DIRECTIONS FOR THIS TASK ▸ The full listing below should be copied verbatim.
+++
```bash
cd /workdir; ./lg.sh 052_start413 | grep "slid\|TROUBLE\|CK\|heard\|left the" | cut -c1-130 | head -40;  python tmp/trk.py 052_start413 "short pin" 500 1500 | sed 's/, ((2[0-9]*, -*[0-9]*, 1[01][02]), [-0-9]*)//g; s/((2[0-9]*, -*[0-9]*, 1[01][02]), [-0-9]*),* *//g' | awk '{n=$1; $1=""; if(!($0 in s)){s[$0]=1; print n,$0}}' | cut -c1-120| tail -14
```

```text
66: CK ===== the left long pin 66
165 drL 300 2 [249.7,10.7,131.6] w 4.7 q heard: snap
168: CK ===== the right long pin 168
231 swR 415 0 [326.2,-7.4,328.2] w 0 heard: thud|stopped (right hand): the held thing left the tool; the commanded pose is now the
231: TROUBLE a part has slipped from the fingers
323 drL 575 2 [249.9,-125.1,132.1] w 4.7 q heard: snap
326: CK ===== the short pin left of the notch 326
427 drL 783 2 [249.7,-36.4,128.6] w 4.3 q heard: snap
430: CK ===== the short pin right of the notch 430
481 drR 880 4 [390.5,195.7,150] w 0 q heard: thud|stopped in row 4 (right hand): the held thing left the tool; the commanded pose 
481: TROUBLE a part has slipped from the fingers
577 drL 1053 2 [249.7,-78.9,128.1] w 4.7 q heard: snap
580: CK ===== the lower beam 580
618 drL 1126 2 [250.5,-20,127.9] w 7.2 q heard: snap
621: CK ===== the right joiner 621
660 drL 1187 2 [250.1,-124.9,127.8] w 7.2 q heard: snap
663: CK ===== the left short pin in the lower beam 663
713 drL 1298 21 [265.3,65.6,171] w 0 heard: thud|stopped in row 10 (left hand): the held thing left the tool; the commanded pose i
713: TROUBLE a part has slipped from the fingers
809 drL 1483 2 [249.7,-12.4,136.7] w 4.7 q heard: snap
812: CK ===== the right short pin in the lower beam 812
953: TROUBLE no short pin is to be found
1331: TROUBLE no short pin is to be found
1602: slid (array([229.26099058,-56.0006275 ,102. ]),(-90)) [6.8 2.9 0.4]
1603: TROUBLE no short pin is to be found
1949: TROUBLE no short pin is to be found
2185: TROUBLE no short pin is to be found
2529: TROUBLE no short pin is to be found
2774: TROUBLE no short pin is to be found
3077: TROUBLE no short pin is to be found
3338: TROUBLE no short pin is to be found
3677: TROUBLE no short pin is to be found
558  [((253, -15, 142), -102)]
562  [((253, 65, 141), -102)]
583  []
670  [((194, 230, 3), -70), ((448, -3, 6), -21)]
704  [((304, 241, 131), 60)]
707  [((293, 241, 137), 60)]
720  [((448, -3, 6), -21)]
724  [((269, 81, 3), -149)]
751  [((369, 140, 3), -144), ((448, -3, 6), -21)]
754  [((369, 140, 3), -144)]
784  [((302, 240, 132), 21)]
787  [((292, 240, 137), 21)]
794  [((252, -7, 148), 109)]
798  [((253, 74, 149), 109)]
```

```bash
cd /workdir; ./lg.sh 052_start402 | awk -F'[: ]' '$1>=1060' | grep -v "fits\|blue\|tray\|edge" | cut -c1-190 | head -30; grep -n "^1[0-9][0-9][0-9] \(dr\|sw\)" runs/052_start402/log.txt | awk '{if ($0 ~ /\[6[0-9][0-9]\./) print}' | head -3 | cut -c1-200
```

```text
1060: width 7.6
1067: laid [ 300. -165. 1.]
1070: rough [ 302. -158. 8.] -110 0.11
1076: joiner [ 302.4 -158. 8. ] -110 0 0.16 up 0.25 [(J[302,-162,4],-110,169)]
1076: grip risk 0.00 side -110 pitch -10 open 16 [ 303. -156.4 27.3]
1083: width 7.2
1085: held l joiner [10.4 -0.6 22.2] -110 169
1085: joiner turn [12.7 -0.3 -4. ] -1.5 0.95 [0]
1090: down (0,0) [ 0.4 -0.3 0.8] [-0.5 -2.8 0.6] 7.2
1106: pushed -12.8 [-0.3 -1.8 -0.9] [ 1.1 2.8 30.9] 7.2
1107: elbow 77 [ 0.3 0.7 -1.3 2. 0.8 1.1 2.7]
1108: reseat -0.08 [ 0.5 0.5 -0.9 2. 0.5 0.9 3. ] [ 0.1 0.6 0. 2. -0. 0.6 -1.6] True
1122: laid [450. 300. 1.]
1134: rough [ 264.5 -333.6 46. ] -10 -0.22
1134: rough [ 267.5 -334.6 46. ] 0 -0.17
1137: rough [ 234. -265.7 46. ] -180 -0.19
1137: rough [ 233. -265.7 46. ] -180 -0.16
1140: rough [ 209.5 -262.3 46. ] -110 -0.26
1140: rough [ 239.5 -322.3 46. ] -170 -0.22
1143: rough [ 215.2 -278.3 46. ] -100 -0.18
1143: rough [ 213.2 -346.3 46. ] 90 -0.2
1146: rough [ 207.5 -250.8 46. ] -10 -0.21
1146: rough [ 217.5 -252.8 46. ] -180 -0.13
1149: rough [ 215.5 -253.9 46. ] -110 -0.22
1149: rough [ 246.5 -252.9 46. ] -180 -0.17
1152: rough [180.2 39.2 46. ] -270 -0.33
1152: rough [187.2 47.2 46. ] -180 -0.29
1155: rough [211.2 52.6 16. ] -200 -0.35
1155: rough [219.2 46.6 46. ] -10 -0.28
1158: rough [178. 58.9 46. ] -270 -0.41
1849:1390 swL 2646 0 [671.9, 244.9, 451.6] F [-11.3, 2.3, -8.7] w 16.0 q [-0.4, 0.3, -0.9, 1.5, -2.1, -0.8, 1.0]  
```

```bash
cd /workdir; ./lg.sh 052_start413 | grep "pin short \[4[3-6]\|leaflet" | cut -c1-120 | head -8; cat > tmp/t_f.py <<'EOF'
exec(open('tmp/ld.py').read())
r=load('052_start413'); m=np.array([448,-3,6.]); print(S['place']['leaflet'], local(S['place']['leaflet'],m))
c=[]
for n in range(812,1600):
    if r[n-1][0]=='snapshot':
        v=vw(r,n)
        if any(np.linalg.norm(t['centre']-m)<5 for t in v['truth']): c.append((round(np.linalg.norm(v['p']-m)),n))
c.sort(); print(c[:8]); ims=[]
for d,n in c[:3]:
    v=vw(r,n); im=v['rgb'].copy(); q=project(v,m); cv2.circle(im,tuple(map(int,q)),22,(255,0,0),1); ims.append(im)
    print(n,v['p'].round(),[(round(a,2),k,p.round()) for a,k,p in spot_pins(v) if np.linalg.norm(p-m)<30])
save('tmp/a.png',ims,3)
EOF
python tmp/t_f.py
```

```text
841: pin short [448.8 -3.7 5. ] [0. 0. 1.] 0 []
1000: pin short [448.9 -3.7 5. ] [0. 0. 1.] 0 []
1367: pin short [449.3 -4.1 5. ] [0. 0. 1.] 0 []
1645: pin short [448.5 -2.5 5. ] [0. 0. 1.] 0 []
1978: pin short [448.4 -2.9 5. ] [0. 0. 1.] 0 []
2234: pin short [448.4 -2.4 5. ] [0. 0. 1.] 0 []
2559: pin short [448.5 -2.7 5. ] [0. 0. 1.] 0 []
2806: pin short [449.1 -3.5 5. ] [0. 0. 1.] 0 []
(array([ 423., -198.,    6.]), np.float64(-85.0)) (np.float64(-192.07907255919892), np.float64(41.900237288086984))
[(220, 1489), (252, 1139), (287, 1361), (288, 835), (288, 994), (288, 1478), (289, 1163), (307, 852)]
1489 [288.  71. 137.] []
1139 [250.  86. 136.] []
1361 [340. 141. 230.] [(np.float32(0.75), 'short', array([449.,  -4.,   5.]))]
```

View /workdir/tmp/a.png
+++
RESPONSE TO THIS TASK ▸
```bash
cd /workdir; ./lg.sh 052_start413 | grep "slid\|TROUBLE\|CK\|heard\|left the" | cut -c1-130 | head -40;  python tmp/trk.py 052_start413 "short pin" 500 1500 | sed 's/, ((2[0-9]*, -*[0-9]*, 1[01][02]), [-0-9]*)//g; s/((2[0-9]*, -*[0-9]*, 1[01][02]), [-0-9]*),* *//g' | awk '{n=$1; $1=""; if(!($0 in s)){s[$0]=1; print n,$0}}' | cut -c1-120| tail -14
```

```text
66: CK ===== the left long pin 66
165 drL 300 2 [249.7,10.7,131.6] w 4.7 q heard: snap
168: CK ===== the right long pin 168
231 swR 415 0 [326.2,-7.4,328.2] w 0 heard: thud|stopped (right hand): the held thing left the tool; the commanded pose is now the
231: TROUBLE a part has slipped from the fingers
323 drL 575 2 [249.9,-125.1,132.1] w 4.7 q heard: snap
326: CK ===== the short pin left of the notch 326
427 drL 783 2 [249.7,-36.4,128.6] w 4.3 q heard: snap
430: CK ===== the short pin right of the notch 430
481 drR 880 4 [390.5,195.7,150] w 0 q heard: thud|stopped in row 4 (right hand): the held thing left the tool; the commanded pose 
481: TROUBLE a part has slipped from the fingers
577 drL 1053 2 [249.7,-78.9,128.1] w 4.7 q heard: snap
580: CK ===== the lower beam 580
618 drL 1126 2 [250.5,-20,127.9] w 7.2 q heard: snap
621: CK ===== the right joiner 621
660 drL 1187 2 [250.1,-124.9,127.8] w 7.2 q heard: snap
663: CK ===== the left short pin in the lower beam 663
713 drL 1298 21 [265.3,65.6,171] w 0 heard: thud|stopped in row 10 (left hand): the held thing left the tool; the commanded pose i
713: TROUBLE a part has slipped from the fingers
809 drL 1483 2 [249.7,-12.4,136.7] w 4.7 q heard: snap
812: CK ===== the right short pin in the lower beam 812
953: TROUBLE no short pin is to be found
1331: TROUBLE no short pin is to be found
1602: slid (array([229.26099058,-56.0006275 ,102. ]),(-90)) [6.8 2.9 0.4]
1603: TROUBLE no short pin is to be found
1949: TROUBLE no short pin is to be found
2185: TROUBLE no short pin is to be found
2529: TROUBLE no short pin is to be found
2774: TROUBLE no short pin is to be found
3077: TROUBLE no short pin is to be found
3338: TROUBLE no short pin is to be found
3677: TROUBLE no short pin is to be found
558  [((253, -15, 142), -102)]
562  [((253, 65, 141), -102)]
583  []
670  [((194, 230, 3), -70), ((448, -3, 6), -21)]
704  [((304, 241, 131), 60)]
707  [((293, 241, 137), 60)]
720  [((448, -3, 6), -21)]
724  [((269, 81, 3), -149)]
751  [((369, 140, 3), -144), ((448, -3, 6), -21)]
754  [((369, 140, 3), -144)]
784  [((302, 240, 132), 21)]
787  [((292, 240, 137), 21)]
794  [((252, -7, 148), 109)]
798  [((253, 74, 149), 109)]
```

```bash
cd /workdir; ./lg.sh 052_start402 | awk -F'[: ]' '$1>=1060' | grep -v "fits\|blue\|tray\|edge" | cut -c1-190 | head -30; grep -n "^1[0-9][0-9][0-9] \(dr\|sw\)" runs/052_start402/log.txt | awk '{if ($0 ~ /\[6[0-9][0-9]\./) print}' | head -3 | cut -c1-200
```

```text
1060: width 7.6
1067: laid [ 300. -165. 1.]
1070: rough [ 302. -158. 8.] -110 0.11
1076: joiner [ 302.4 -158. 8. ] -110 0 0.16 up 0.25 [(J[302,-162,4],-110,169)]
1076: grip risk 0.00 side -110 pitch -10 open 16 [ 303. -156.4 27.3]
1083: width 7.2
1085: held l joiner [10.4 -0.6 22.2] -110 169
1085: joiner turn [12.7 -0.3 -4. ] -1.5 0.95 [0]
1090: down (0,0) [ 0.4 -0.3 0.8] [-0.5 -2.8 0.6] 7.2
1106: pushed -12.8 [-0.3 -1.8 -0.9] [ 1.1 2.8 30.9] 7.2
1107: elbow 77 [ 0.3 0.7 -1.3 2. 0.8 1.1 2.7]
1108: reseat -0.08 [ 0.5 0.5 -0.9 2. 0.5 0.9 3. ] [ 0.1 0.6 0. 2. -0. 0.6 -1.6] True
1122: laid [450. 300. 1.]
1134: rough [ 264.5 -333.6 46. ] -10 -0.22
1134: rough [ 267.5 -334.6 46. ] 0 -0.17
1137: rough [ 234. -265.7 46. ] -180 -0.19
1137: rough [ 233. -265.7 46. ] -180 -0.16
1140: rough [ 209.5 -262.3 46. ] -110 -0.26
1140: rough [ 239.5 -322.3 46. ] -170 -0.22
1143: rough [ 215.2 -278.3 46. ] -100 -0.18
1143: rough [ 213.2 -346.3 46. ] 90 -0.2
1146: rough [ 207.5 -250.8 46. ] -10 -0.21
1146: rough [ 217.5 -252.8 46. ] -180 -0.13
1149: rough [ 215.5 -253.9 46. ] -110 -0.22
1149: rough [ 246.5 -252.9 46. ] -180 -0.17
1152: rough [180.2 39.2 46. ] -270 -0.33
1152: rough [187.2 47.2 46. ] -180 -0.29
1155: rough [211.2 52.6 16. ] -200 -0.35
1155: rough [219.2 46.6 46. ] -10 -0.28
1158: rough [178. 58.9 46. ] -270 -0.41
1849:1390 swL 2646 0 [671.9, 244.9, 451.6] F [-11.3, 2.3, -8.7] w 16.0 q [-0.4, 0.3, -0.9, 1.5, -2.1, -0.8, 1.0]  
```

```bash
cd /workdir; ./lg.sh 052_start413 | grep "pin short \[4[3-6]\|leaflet" | cut -c1-120 | head -8; cat > tmp/t_f.py <<'EOF'
exec(open('tmp/ld.py').read())
r=load('052_start413'); m=np.array([448,-3,6.]); print(S['place']['leaflet'], local(S['place']['leaflet'],m))
c=[]
for n in range(812,1600):
    if r[n-1][0]=='snapshot':
        v=vw(r,n)
        if any(np.linalg.norm(t['centre']-m)<5 for t in v['truth']): c.append((round(np.linalg.norm(v['p']-m)),n))
c.sort(); print(c[:8]); ims=[]
for d,n in c[:3]:
    v=vw(r,n); im=v['rgb'].copy(); q=project(v,m); cv2.circle(im,tuple(map(int,q)),22,(255,0,0),1); ims.append(im)
    print(n,v['p'].round(),[(round(a,2),k,p.round()) for a,k,p in spot_pins(v) if np.linalg.norm(p-m)<30])
save('tmp/a.png',ims,3)
EOF
python tmp/t_f.py
```

```text
841: pin short [448.8 -3.7 5. ] [0. 0. 1.] 0 []
1000: pin short [448.9 -3.7 5. ] [0. 0. 1.] 0 []
1367: pin short [449.3 -4.1 5. ] [0. 0. 1.] 0 []
1645: pin short [448.5 -2.5 5. ] [0. 0. 1.] 0 []
1978: pin short [448.4 -2.9 5. ] [0. 0. 1.] 0 []
2234: pin short [448.4 -2.4 5. ] [0. 0. 1.] 0 []
2559: pin short [448.5 -2.7 5. ] [0. 0. 1.] 0 []
2806: pin short [449.1 -3.5 5. ] [0. 0. 1.] 0 []
(array([ 423., -198.,    6.]), np.float64(-85.0)) (np.float64(-192.07907255919892), np.float64(41.900237288086984))
[(220, 1489), (252, 1139), (287, 1361), (288, 835), (288, 994), (288, 1478), (289, 1163), (307, 852)]
1489 [288.  71. 137.] []
1139 [250.  86. 136.] []
1361 [340. 141. 230.] [(np.float32(0.75), 'short', array([449.,  -4.,   5.]))]
```

View /workdir/tmp/a.png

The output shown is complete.